めくるめく嘘と真実。松下洸平さんが舞台『カメレオンズ・リップ』に出演

好みのタイプを尋ねると「特にないんです」と松下さん。「ただ、僕がこういう、ゆったりしたテンポの人間なので、僕のテンポに無理なく合わせてくれるような人がいいのかなあとは思います」

――その青ちゃん役、そしてNHK連続テレビ小説『スカーレット』の八郎役も大好評だった2020年は、松下さんにとってどんな年でしたか?

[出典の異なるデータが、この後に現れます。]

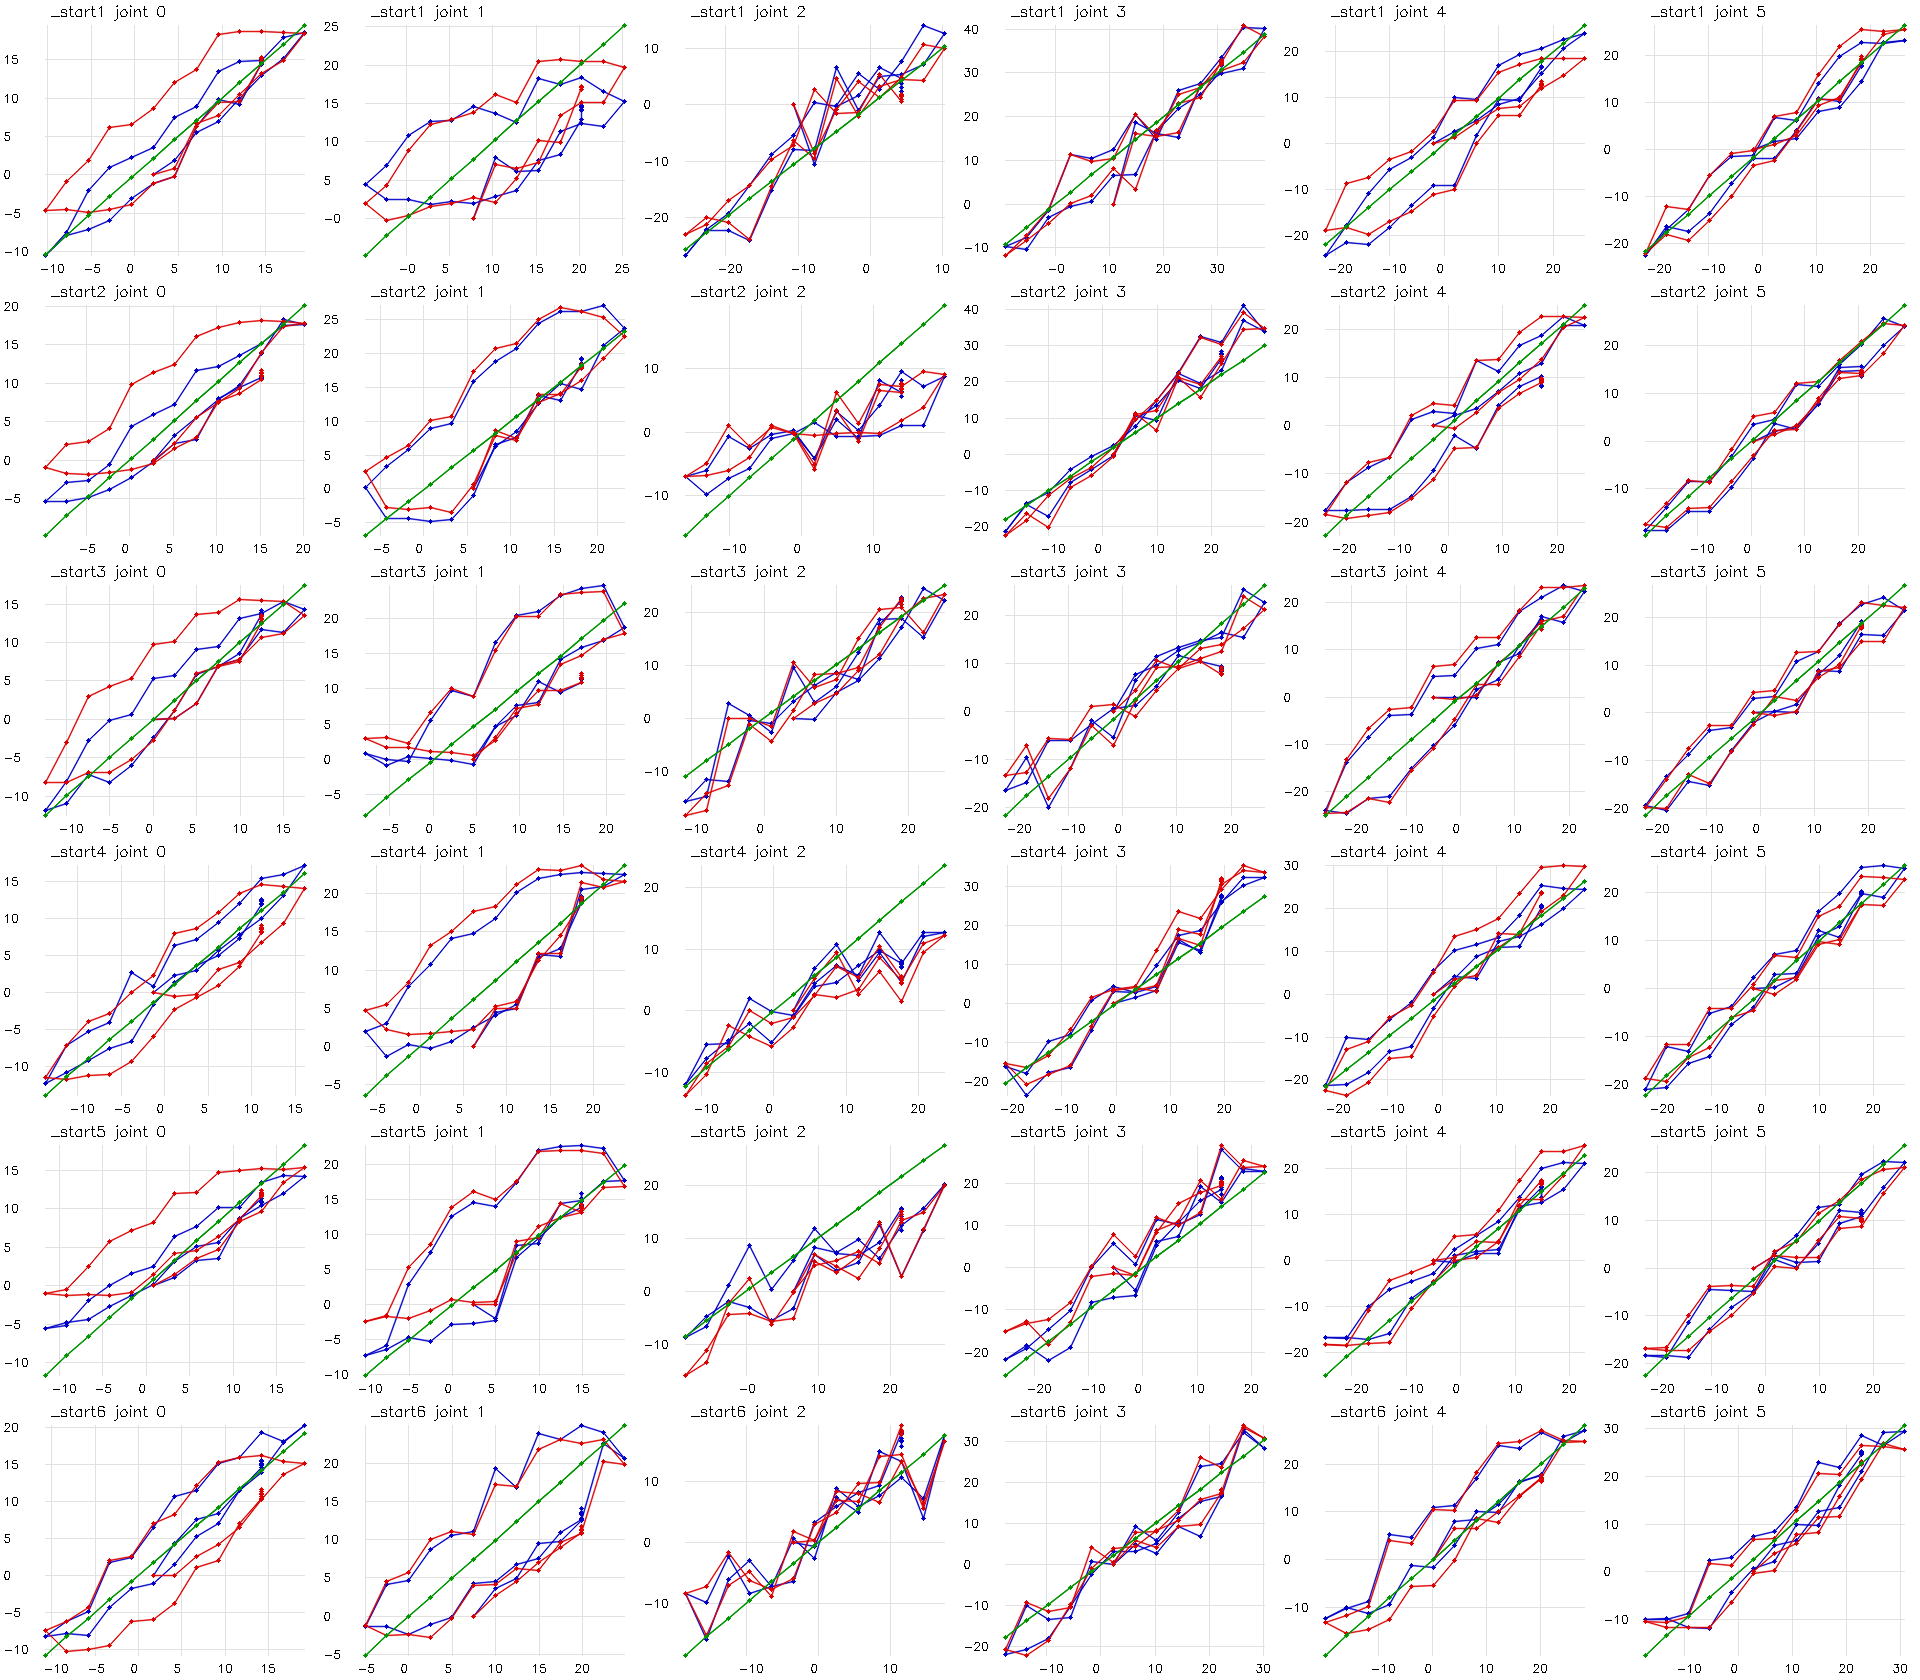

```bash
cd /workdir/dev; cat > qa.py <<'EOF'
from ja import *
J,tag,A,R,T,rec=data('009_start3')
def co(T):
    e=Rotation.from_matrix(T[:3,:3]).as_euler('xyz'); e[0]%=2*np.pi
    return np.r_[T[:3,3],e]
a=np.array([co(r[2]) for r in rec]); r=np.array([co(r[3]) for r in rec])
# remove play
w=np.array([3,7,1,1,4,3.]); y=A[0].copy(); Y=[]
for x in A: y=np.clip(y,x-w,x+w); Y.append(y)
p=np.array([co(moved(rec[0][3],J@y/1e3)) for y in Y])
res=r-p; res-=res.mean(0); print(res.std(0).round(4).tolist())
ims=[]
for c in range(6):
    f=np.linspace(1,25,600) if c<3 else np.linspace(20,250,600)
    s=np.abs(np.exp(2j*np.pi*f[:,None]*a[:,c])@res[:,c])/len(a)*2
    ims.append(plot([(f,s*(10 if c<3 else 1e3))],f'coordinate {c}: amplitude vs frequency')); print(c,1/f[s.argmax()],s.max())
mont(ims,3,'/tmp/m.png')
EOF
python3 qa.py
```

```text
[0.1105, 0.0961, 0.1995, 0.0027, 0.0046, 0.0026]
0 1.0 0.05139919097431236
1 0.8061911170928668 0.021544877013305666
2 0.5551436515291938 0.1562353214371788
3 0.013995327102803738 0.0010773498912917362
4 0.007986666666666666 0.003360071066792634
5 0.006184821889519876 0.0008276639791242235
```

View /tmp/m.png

「仕事面では、たくさんの出会いがありました。貴重な経験をいくつもさせていただいて、たくさんの人に知っていただけた1年だったなと思います。あとは、皆さんもそうだと思うんですが、コロナ禍のなかで、人とのかかわり方というものをたくさん考えた年でした。誰も経験したことがないこの状況だけに、それぞれの価値観を擦り合わせながら人間関係を築いていくのは大変でしたけれども、そのぶん、人と話す時間は増えた気がします。『#リモラブ~』にも描かれていたように、“わかり合おうとする”ことが大事なんだなと感じました」

――2021年はどんな年にしたいですか?

「今までずっと、先のことは考えずに、一つひとつの仕事を一生懸命やってきたんですけれども、今年からは、これまでどおりに仕事に取り組みつつ、一つひとつの仕事が未来の自分にどう影響していくか、この仕事が終わったとき、自分はどうなっていたいのかということも、少し具体的に考えていきたいなと思っています。僕は、30代後半をより豊かなものにしていきたい、力強く生きていきたいと考えていて。そのための今だという思いを、必ずどこかに持って仕事をしていきたいなと思います」

――『カメレオンズ・リップ』の後は、どんな自分になっていたいですか?

「タフで反射神経のいい俳優になっていたいです。そうなれるように頑張ります。心の奥底にずーっと寂しさを抱えた、どこか子どもっぽい可愛らしさもある、憎めないルーファスを演じられたらいいですね。さっきの話じゃないですけれども、何か企んだり、嘘をついたりしても、最終的には全部剥がれ落ちて、生身の人間同士のぶつかり合いになる。それを象徴するようなラストシーンに辿り着くまで、いろいろなものを精いっぱい背負ったルーファスでいたいと思います。観ていただけたら嬉しいです」

松下洸平/Kohei Matsushita

俳優、シンガーソングライター

1987年、東京都出身。2008年に「STAND UP!」でCDデビュー。翌年には俳優デビューし、18年の舞台『母と暮せば』の演技で文化庁芸術祭演劇部門新人賞などを受賞。日本テレビ系『ぐるナイ』に、「グルメチキンレース ゴチになります22」の新レギュラーメンバーとして出演中。また、出演映画『燃えよ剣』が2021年10月に公開予定。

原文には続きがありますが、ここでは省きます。